ROBERTSON, District Judge.

Plaintiff Berlex Laboratories, Inc. ("Berlex") manufactures Betaseron, a biological drug classified as an interferon beta product.1 On July 23, 1993, the Food and Drug Administration approved Betaseron for the treatment of multiple sclerosis. Because it was the first interferon beta product approved for the treatment of MS, Betaseron was also given market exclusivity for seven years under the Orphan Drug Act. 21 U.S.C. §§ 360aa-360dd.

Intervenor-defendant Biogen, Inc. developed an interferon beta product similar to Betaseron. On May 17, 1996, the FDA approved Biogen's product, known as Avonex, for manufacture and sale in the United States for the treatment of MS.

In this action, Berlex seeks a judgment declaring that FDA's approval of Biogen's Avonex was unlawful and an order rescinding that approval. Berlex's claims are that FDA 1) unlawfully nullified Betaseron's Orphan Drug protection upon an arbitrary and capricious finding that Avonex is "clinically superior" to Betaseron; 2) violated the Public Health Service Act, 42 U.S.C. § 262, and regulations issued thereunder by approving Avonex without requiring the completion of full clinical trials; and 3) failed to conduct required notice-and-comment rulemaking before issuing a "comparability guidance document" that was important to the approval of Avonex.
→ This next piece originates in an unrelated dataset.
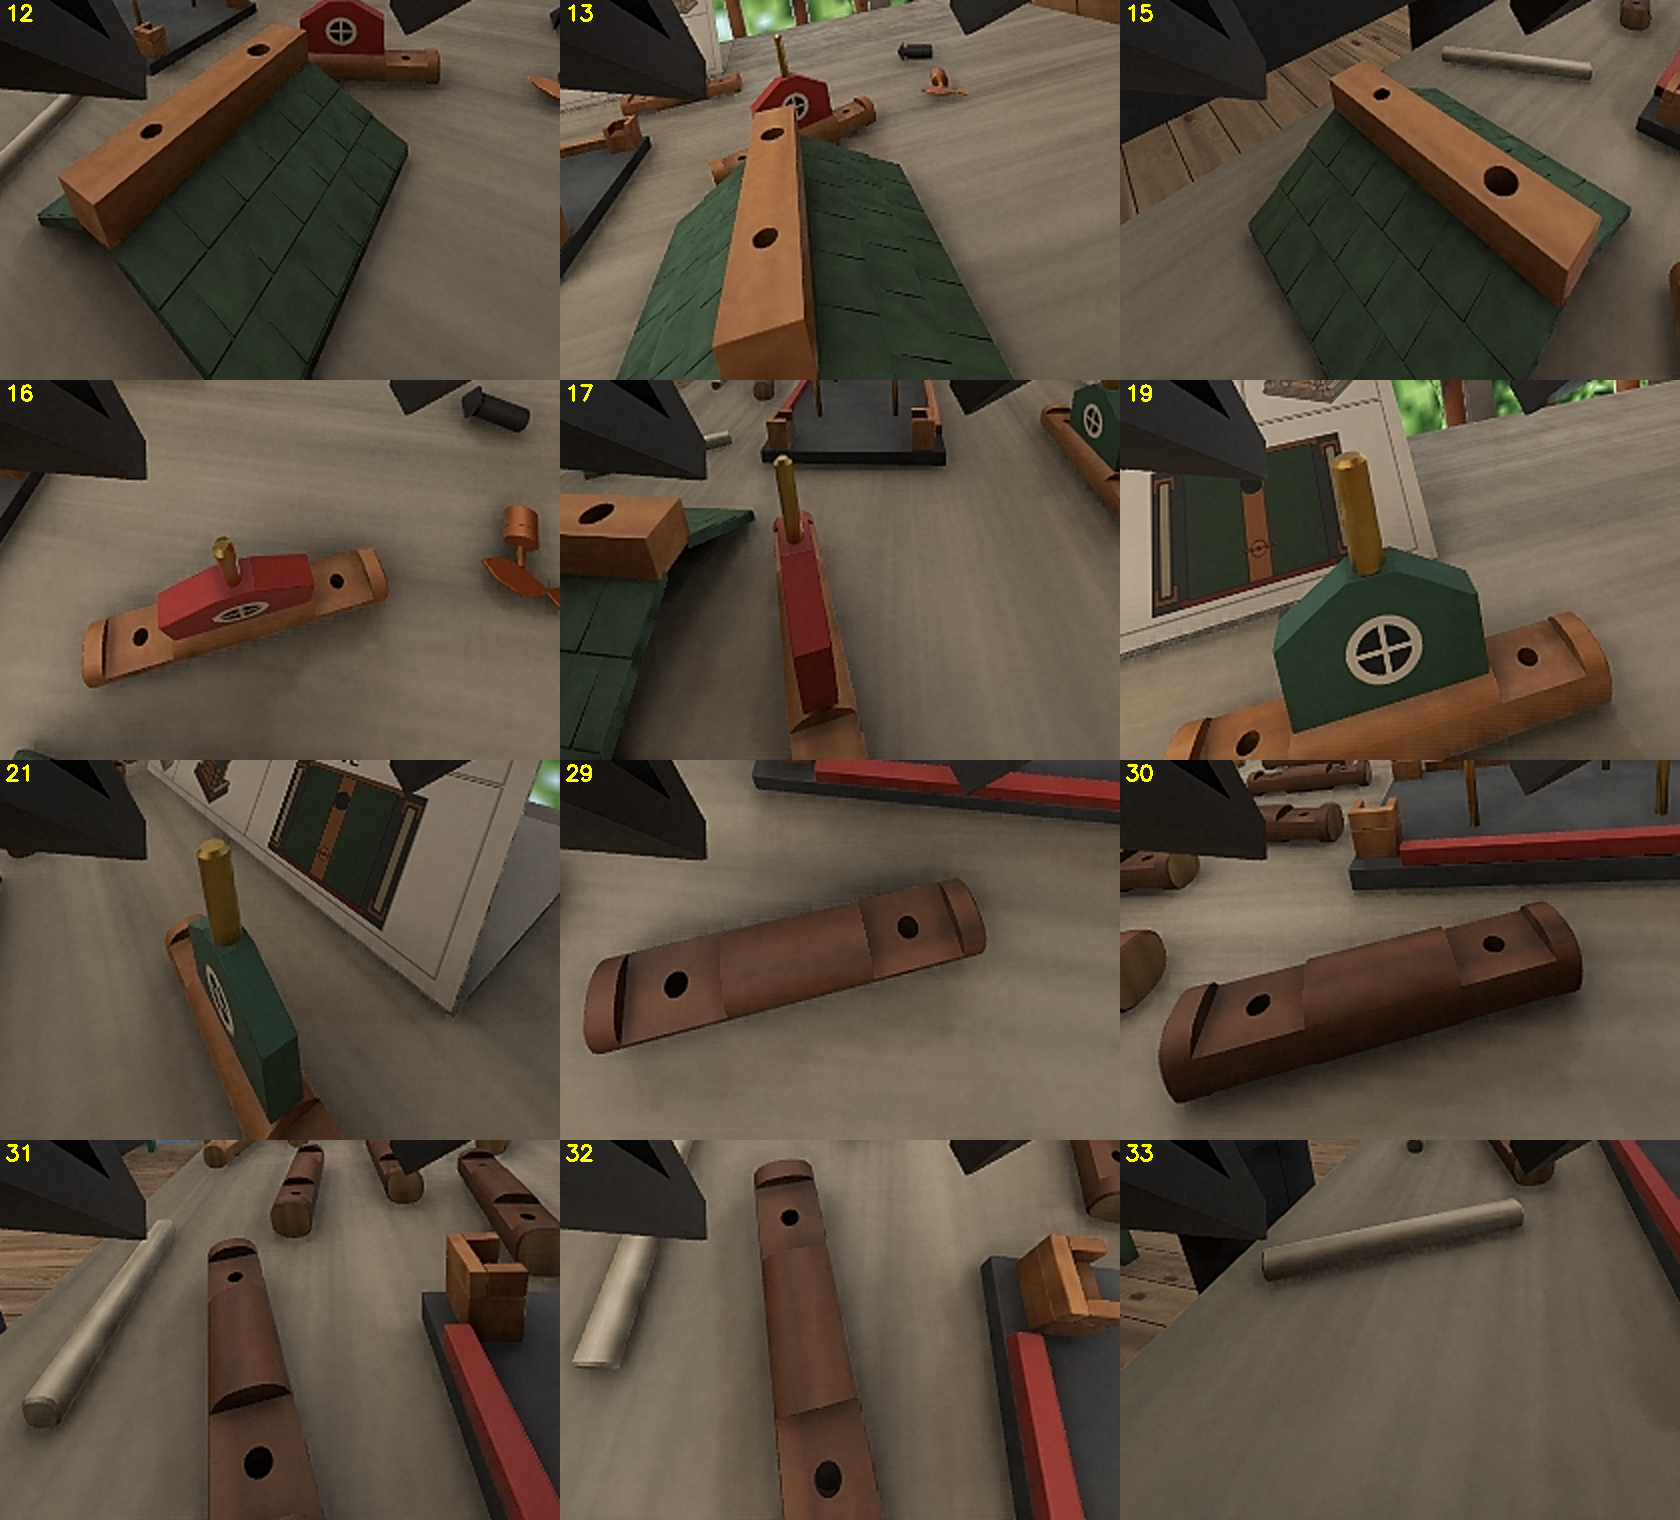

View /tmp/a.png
Biogen has intervened as a defendant. Cross-motions for summary judgment were argued on September 5, 1996. This memorandum sets forth the reasons for the accompanying order granting the motions of FDA and Biogen and denying the motion of Berlex.

BACKGROUND

FDA's approval of Avonex on May 17, 1996, marked the first time FDA had approved a biological product for manufacture and sale without requiring the completion of full clinical trials on that actual product. In approving Avonex, FDA allowed Biogen to rely on the results of a clinical study of another company's interferon beta product, known as BG9015, after concluding that BG9015 was "comparable" to Avonex.

BG9015 was manufactured in Laupheim, Germany, by a joint venture owned half by Biogen and half by Rentschler Technology. This joint venture commissioned Dr. Lawrence Jacobs to do a clinical study of BG9015 in the United States beginning in 1990. In 1993, while the clinical trial was going on, the joint venture failed and went into receivership. Production of BG9015 ceased, but researchers had enough BG9015 to complete the clinical trials, which ended in 1994. AR 2, 157-58.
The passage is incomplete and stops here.